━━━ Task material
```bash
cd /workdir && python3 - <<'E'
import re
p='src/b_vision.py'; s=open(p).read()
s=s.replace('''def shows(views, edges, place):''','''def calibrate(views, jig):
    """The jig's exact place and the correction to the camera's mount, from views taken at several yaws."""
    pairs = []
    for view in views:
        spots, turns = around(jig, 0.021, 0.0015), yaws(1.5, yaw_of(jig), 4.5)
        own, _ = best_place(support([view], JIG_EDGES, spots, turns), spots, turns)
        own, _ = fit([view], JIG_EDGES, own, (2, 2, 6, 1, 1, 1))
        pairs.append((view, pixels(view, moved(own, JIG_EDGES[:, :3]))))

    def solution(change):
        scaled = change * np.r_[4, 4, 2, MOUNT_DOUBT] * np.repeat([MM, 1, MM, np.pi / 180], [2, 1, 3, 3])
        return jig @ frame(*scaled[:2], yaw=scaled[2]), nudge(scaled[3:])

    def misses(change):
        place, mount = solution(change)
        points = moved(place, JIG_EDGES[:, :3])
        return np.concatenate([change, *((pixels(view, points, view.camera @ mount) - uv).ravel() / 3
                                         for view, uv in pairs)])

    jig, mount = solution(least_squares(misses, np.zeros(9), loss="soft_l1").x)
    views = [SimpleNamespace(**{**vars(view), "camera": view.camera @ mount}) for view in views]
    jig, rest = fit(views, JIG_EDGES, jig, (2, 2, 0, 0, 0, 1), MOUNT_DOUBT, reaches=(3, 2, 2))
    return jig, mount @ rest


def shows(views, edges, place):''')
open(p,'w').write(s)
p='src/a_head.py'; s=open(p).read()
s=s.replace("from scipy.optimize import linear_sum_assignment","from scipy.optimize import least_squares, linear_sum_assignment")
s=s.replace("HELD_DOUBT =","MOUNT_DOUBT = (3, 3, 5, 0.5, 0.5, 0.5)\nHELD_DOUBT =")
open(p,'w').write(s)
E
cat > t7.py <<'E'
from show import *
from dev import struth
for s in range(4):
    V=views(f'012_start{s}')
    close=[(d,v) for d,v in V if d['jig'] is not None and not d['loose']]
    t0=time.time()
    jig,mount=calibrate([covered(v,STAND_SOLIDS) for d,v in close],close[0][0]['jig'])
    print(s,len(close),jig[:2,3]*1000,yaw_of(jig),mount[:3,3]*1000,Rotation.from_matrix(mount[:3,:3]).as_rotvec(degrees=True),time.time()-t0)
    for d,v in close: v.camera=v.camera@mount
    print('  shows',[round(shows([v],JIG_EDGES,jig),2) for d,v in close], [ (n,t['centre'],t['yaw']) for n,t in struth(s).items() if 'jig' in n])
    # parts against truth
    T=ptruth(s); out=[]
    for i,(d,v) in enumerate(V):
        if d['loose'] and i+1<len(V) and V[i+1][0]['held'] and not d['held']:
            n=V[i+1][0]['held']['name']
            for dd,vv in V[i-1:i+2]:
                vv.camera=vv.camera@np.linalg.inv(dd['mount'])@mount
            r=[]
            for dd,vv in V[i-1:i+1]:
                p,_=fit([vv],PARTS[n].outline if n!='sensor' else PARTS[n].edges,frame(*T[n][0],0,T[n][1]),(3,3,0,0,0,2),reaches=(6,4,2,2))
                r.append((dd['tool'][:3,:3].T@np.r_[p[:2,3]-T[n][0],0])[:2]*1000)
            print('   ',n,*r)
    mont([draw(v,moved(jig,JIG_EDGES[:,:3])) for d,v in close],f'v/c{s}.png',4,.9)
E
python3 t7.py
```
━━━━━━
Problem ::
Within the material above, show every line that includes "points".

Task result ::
        points = moved(place, JIG_EDGES[:, :3])
        return np.concatenate([change, *((pixels(view, points, view.camera @ mount) - uv).ravel() / 3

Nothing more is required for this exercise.